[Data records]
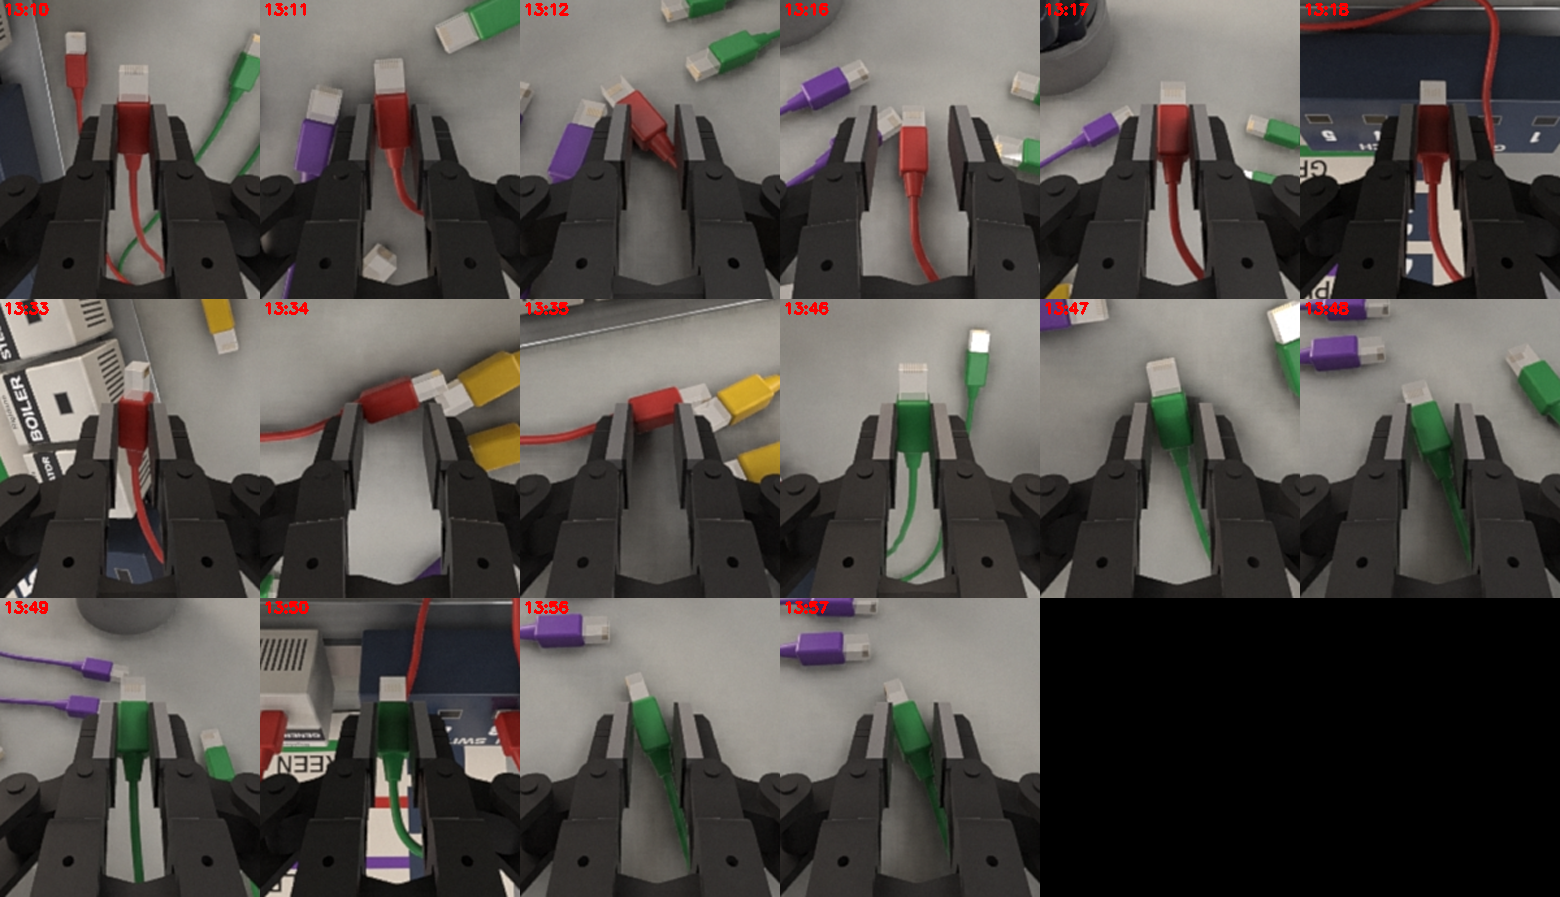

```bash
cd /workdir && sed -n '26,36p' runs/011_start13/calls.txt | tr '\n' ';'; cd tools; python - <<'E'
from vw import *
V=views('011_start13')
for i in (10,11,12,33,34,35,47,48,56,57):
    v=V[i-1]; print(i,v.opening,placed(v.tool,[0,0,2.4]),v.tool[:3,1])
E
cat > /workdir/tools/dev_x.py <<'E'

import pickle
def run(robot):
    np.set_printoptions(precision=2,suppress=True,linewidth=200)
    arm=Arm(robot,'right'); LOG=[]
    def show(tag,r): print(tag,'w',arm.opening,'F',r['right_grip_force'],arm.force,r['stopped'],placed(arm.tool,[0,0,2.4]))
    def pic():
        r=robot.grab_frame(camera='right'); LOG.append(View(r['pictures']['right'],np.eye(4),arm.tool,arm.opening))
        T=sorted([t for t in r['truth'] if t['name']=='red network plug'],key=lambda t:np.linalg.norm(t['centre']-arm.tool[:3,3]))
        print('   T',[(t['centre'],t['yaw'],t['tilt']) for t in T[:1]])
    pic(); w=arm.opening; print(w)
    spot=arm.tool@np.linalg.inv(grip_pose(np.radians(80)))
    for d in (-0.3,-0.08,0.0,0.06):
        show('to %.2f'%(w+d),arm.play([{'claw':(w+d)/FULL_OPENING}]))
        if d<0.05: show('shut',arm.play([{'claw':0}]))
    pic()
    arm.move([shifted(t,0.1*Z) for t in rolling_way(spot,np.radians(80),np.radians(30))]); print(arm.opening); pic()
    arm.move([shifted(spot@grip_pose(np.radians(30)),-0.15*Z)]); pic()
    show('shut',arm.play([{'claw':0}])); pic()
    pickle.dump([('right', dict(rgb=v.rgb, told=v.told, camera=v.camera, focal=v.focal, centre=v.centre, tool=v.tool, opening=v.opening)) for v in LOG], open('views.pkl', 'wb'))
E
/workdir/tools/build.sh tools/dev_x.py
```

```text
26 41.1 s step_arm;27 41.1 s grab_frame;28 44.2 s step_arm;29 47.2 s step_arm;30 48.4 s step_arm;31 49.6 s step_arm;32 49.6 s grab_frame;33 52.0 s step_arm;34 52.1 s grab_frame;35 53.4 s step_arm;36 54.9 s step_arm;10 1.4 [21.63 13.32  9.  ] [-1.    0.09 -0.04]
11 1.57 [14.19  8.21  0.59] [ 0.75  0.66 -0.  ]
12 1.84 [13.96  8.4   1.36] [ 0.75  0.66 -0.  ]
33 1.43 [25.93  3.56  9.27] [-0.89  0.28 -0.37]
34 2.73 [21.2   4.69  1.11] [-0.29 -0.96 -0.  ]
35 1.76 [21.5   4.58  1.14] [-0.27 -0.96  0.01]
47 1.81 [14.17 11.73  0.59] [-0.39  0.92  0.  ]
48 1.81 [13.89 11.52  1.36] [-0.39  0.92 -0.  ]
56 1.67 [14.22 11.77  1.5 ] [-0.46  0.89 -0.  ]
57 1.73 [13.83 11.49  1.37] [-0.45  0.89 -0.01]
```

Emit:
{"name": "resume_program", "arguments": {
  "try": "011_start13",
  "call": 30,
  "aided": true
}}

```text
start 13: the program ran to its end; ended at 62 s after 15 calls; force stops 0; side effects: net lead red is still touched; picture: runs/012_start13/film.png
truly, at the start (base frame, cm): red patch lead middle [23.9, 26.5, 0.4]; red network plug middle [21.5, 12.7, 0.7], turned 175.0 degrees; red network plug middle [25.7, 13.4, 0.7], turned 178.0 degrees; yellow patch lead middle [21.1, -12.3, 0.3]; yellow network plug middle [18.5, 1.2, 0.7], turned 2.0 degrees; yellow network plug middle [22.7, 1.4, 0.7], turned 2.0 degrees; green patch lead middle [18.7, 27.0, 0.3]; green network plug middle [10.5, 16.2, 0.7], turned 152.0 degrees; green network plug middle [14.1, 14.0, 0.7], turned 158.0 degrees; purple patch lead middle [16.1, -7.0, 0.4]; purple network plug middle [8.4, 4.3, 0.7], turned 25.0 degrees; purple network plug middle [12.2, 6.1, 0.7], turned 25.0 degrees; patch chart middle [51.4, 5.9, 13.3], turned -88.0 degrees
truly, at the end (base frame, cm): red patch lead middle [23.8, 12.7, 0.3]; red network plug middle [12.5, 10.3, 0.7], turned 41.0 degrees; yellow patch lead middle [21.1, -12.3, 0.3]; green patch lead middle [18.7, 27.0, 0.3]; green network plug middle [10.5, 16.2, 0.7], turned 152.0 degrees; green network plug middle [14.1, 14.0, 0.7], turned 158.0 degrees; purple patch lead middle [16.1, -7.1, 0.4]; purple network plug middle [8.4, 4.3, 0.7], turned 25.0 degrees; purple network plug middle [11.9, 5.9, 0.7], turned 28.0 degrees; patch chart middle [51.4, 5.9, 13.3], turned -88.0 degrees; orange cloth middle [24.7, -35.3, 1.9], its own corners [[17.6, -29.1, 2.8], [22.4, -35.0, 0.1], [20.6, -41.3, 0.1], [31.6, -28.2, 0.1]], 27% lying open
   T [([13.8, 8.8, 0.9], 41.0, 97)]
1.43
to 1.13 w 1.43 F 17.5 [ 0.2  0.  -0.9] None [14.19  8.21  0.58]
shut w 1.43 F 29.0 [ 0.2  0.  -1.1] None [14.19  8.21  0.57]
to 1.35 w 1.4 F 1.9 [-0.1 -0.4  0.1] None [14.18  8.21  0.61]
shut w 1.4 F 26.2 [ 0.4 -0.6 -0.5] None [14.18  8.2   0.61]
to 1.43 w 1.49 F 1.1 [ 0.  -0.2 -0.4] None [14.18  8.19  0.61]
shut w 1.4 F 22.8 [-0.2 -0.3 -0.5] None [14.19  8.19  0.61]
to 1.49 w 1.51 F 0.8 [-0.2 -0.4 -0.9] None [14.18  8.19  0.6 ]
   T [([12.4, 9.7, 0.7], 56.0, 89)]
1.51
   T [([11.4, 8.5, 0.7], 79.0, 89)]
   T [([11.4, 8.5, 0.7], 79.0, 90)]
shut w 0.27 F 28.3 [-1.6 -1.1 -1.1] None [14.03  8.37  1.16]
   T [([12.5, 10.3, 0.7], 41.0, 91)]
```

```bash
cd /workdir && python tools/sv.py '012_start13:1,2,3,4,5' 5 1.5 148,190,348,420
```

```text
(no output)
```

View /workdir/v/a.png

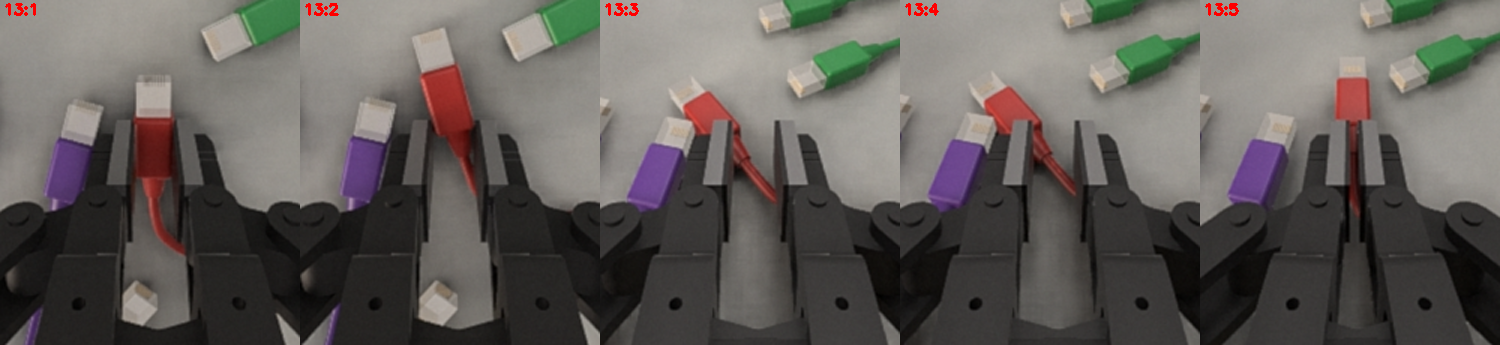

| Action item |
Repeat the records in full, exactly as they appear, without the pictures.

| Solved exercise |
```bash
cd /workdir && sed -n '26,36p' runs/011_start13/calls.txt | tr '\n' ';'; cd tools; python - <<'E'
from vw import *
V=views('011_start13')
for i in (10,11,12,33,34,35,47,48,56,57):
    v=V[i-1]; print(i,v.opening,placed(v.tool,[0,0,2.4]),v.tool[:3,1])
E
cat > /workdir/tools/dev_x.py <<'E'

import pickle
def run(robot):
    np.set_printoptions(precision=2,suppress=True,linewidth=200)
    arm=Arm(robot,'right'); LOG=[]
    def show(tag,r): print(tag,'w',arm.opening,'F',r['right_grip_force'],arm.force,r['stopped'],placed(arm.tool,[0,0,2.4]))
    def pic():
        r=robot.grab_frame(camera='right'); LOG.append(View(r['pictures']['right'],np.eye(4),arm.tool,arm.opening))
        T=sorted([t for t in r['truth'] if t['name']=='red network plug'],key=lambda t:np.linalg.norm(t['centre']-arm.tool[:3,3]))
        print('   T',[(t['centre'],t['yaw'],t['tilt']) for t in T[:1]])
    pic(); w=arm.opening; print(w)
    spot=arm.tool@np.linalg.inv(grip_pose(np.radians(80)))
    for d in (-0.3,-0.08,0.0,0.06):
        show('to %.2f'%(w+d),arm.play([{'claw':(w+d)/FULL_OPENING}]))
        if d<0.05: show('shut',arm.play([{'claw':0}]))
    pic()
    arm.move([shifted(t,0.1*Z) for t in rolling_way(spot,np.radians(80),np.radians(30))]); print(arm.opening); pic()
    arm.move([shifted(spot@grip_pose(np.radians(30)),-0.15*Z)]); pic()
    show('shut',arm.play([{'claw':0}])); pic()
    pickle.dump([('right', dict(rgb=v.rgb, told=v.told, camera=v.camera, focal=v.focal, centre=v.centre, tool=v.tool, opening=v.opening)) for v in LOG], open('views.pkl', 'wb'))
E
/workdir/tools/build.sh tools/dev_x.py
```

```text
26 41.1 s step_arm;27 41.1 s grab_frame;28 44.2 s step_arm;29 47.2 s step_arm;30 48.4 s step_arm;31 49.6 s step_arm;32 49.6 s grab_frame;33 52.0 s step_arm;34 52.1 s grab_frame;35 53.4 s step_arm;36 54.9 s step_arm;10 1.4 [21.63 13.32  9.  ] [-1.    0.09 -0.04]
11 1.57 [14.19  8.21  0.59] [ 0.75  0.66 -0.  ]
12 1.84 [13.96  8.4   1.36] [ 0.75  0.66 -0.  ]
33 1.43 [25.93  3.56  9.27] [-0.89  0.28 -0.37]
34 2.73 [21.2   4.69  1.11] [-0.29 -0.96 -0.  ]
35 1.76 [21.5   4.58  1.14] [-0.27 -0.96  0.01]
47 1.81 [14.17 11.73  0.59] [-0.39  0.92  0.  ]
48 1.81 [13.89 11.52  1.36] [-0.39  0.92 -0.  ]
56 1.67 [14.22 11.77  1.5 ] [-0.46  0.89 -0.  ]
57 1.73 [13.83 11.49  1.37] [-0.45  0.89 -0.01]
```

Emit:
{"name": "resume_program", "arguments": {
  "try": "011_start13",
  "call": 30,
  "aided": true
}}

```text
start 13: the program ran to its end; ended at 62 s after 15 calls; force stops 0; side effects: net lead red is still touched; picture: runs/012_start13/film.png
truly, at the start (base frame, cm): red patch lead middle [23.9, 26.5, 0.4]; red network plug middle [21.5, 12.7, 0.7], turned 175.0 degrees; red network plug middle [25.7, 13.4, 0.7], turned 178.0 degrees; yellow patch lead middle [21.1, -12.3, 0.3]; yellow network plug middle [18.5, 1.2, 0.7], turned 2.0 degrees; yellow network plug middle [22.7, 1.4, 0.7], turned 2.0 degrees; green patch lead middle [18.7, 27.0, 0.3]; green network plug middle [10.5, 16.2, 0.7], turned 152.0 degrees; green network plug middle [14.1, 14.0, 0.7], turned 158.0 degrees; purple patch lead middle [16.1, -7.0, 0.4]; purple network plug middle [8.4, 4.3, 0.7], turned 25.0 degrees; purple network plug middle [12.2, 6.1, 0.7], turned 25.0 degrees; patch chart middle [51.4, 5.9, 13.3], turned -88.0 degrees
truly, at the end (base frame, cm): red patch lead middle [23.8, 12.7, 0.3]; red network plug middle [12.5, 10.3, 0.7], turned 41.0 degrees; yellow patch lead middle [21.1, -12.3, 0.3]; green patch lead middle [18.7, 27.0, 0.3]; green network plug middle [10.5, 16.2, 0.7], turned 152.0 degrees; green network plug middle [14.1, 14.0, 0.7], turned 158.0 degrees; purple patch lead middle [16.1, -7.1, 0.4]; purple network plug middle [8.4, 4.3, 0.7], turned 25.0 degrees; purple network plug middle [11.9, 5.9, 0.7], turned 28.0 degrees; patch chart middle [51.4, 5.9, 13.3], turned -88.0 degrees; orange cloth middle [24.7, -35.3, 1.9], its own corners [[17.6, -29.1, 2.8], [22.4, -35.0, 0.1], [20.6, -41.3, 0.1], [31.6, -28.2, 0.1]], 27% lying open
   T [([13.8, 8.8, 0.9], 41.0, 97)]
1.43
to 1.13 w 1.43 F 17.5 [ 0.2  0.  -0.9] None [14.19  8.21  0.58]
shut w 1.43 F 29.0 [ 0.2  0.  -1.1] None [14.19  8.21  0.57]
to 1.35 w 1.4 F 1.9 [-0.1 -0.4  0.1] None [14.18  8.21  0.61]
shut w 1.4 F 26.2 [ 0.4 -0.6 -0.5] None [14.18  8.2   0.61]
to 1.43 w 1.49 F 1.1 [ 0.  -0.2 -0.4] None [14.18  8.19  0.61]
shut w 1.4 F 22.8 [-0.2 -0.3 -0.5] None [14.19  8.19  0.61]
to 1.49 w 1.51 F 0.8 [-0.2 -0.4 -0.9] None [14.18  8.19  0.6 ]
   T [([12.4, 9.7, 0.7], 56.0, 89)]
1.51
   T [([11.4, 8.5, 0.7], 79.0, 89)]
   T [([11.4, 8.5, 0.7], 79.0, 90)]
shut w 0.27 F 28.3 [-1.6 -1.1 -1.1] None [14.03  8.37  1.16]
   T [([12.5, 10.3, 0.7], 41.0, 91)]
```

```bash
cd /workdir && python tools/sv.py '012_start13:1,2,3,4,5' 5 1.5 148,190,348,420
```

```text
(no output)
```

View /workdir/v/a.png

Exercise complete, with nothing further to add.